Genel olarak incelediğimizde, Sathya Sai Baba hareketi bugün milyonlarca müntesibe sahip dinsel bir harekettir. Dünya üzerindeki birçok dinden etkilenen ve farklı özellikleri içinde barındıran bu harekette Sai Baba’nın mucizeleri en çok öne çıkan özelliktir. Ağzından altın yumurta çıkarma, adına vibhuti denilen ve müntesiplerine şifa getirdiğine inanılan havadan küller çıkardığı görüntüler medyaya yansıyanlardan birkaçıdır. Kimilerinin şarlatan bir sömürücü kimilerinin Tanrı’nın avatarı olduğunu savunduğu Sai Baba hareketi bugün dünya çapında en çok kazanca sahip organizasyonlardan biridir. Sonuç olarak baktığımızda Sai Baba hareketini; Neo-Hindu bir yenilenme, orta çağda Hindistan’da ortaya çıkan ve kurtuluş öğretisi sunan Bhakti Hareketi veya Hinduizm ve İslam’ın senkretik bir yansıması olan Shizim dini gibi  hareketlerin modern dönemdeki bir uzantısı ya da farklı bir formu olarak değerlendirebiliriz.

Büşra Dildirim

Kaynakça

Köse, Ali. Milenyum Tarikatları, İstanbul, 2019.

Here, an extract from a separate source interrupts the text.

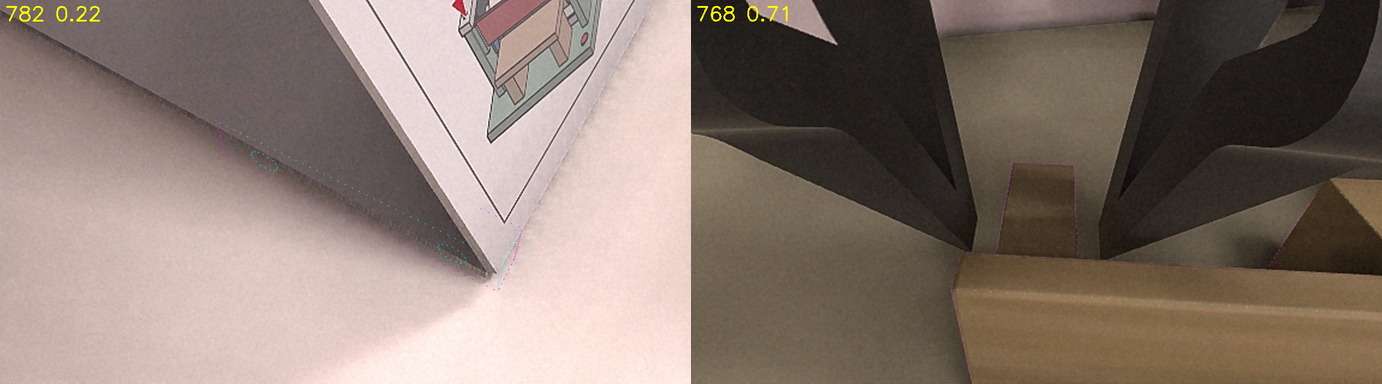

Sümer, Necati. Kutsal Bir Hindu Figür: Sathya Sai Baba. Social Sciens Studies Journal, 2019.

Kutlutürk, Cemil. “Hinduizm.” Dünya Dinleri. ed. Şinasi Gündüz. 182-203. Milel Nihal  Yayınları. İstanbul 2019.

Türker, Merve. Hint Kökenli Yeni Dini Hareketlerden Sai Baba Teşkilatı. Yüksek Lisans Tezi. Süleyman Demirel Üniversitesi, 2019.